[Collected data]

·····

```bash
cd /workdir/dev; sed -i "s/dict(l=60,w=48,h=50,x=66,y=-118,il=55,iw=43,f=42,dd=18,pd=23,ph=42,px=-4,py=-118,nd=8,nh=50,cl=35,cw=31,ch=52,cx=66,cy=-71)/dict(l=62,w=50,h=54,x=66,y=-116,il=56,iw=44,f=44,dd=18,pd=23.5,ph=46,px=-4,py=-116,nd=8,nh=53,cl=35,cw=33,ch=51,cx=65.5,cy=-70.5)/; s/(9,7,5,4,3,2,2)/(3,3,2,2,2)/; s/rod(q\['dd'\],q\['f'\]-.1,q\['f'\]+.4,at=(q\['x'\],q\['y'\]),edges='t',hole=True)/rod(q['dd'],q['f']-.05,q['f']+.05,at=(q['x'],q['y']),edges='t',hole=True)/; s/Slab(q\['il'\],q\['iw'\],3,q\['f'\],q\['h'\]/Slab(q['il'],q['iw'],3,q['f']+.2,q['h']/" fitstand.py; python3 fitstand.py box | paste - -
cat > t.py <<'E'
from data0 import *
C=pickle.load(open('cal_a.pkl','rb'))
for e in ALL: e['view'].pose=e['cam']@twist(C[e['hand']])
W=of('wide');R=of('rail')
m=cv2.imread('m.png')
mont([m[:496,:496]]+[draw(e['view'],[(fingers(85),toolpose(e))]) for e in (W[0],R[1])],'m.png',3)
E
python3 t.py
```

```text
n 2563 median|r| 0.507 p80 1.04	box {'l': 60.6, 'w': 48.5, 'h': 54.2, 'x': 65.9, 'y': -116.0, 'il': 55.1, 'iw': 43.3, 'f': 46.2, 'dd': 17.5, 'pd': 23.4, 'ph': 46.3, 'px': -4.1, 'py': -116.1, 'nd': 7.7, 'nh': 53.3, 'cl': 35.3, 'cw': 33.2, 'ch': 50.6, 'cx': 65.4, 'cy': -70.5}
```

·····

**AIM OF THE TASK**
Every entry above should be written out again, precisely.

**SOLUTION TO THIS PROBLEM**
```bash
cd /workdir/dev; sed -i "s/dict(l=60,w=48,h=50,x=66,y=-118,il=55,iw=43,f=42,dd=18,pd=23,ph=42,px=-4,py=-118,nd=8,nh=50,cl=35,cw=31,ch=52,cx=66,cy=-71)/dict(l=62,w=50,h=54,x=66,y=-116,il=56,iw=44,f=44,dd=18,pd=23.5,ph=46,px=-4,py=-116,nd=8,nh=53,cl=35,cw=33,ch=51,cx=65.5,cy=-70.5)/; s/(9,7,5,4,3,2,2)/(3,3,2,2,2)/; s/rod(q\['dd'\],q\['f'\]-.1,q\['f'\]+.4,at=(q\['x'\],q\['y'\]),edges='t',hole=True)/rod(q['dd'],q['f']-.05,q['f']+.05,at=(q['x'],q['y']),edges='t',hole=True)/; s/Slab(q\['il'\],q\['iw'\],3,q\['f'\],q\['h'\]/Slab(q['il'],q['iw'],3,q['f']+.2,q['h']/" fitstand.py; python3 fitstand.py box | paste - -
cat > t.py <<'E'
from data0 import *
C=pickle.load(open('cal_a.pkl','rb'))
for e in ALL: e['view'].pose=e['cam']@twist(C[e['hand']])
W=of('wide');R=of('rail')
m=cv2.imread('m.png')
mont([m[:496,:496]]+[draw(e['view'],[(fingers(85),toolpose(e))]) for e in (W[0],R[1])],'m.png',3)
E
python3 t.py
```

```text
n 2563 median|r| 0.507 p80 1.04	box {'l': 60.6, 'w': 48.5, 'h': 54.2, 'x': 65.9, 'y': -116.0, 'il': 55.1, 'iw': 43.3, 'f': 46.2, 'dd': 17.5, 'pd': 23.4, 'ph': 46.3, 'px': -4.1, 'py': -116.1, 'nd': 7.7, 'nh': 53.3, 'cl': 35.3, 'cw': 33.2, 'ch': 50.6, 'cx': 65.4, 'cy': -70.5}
```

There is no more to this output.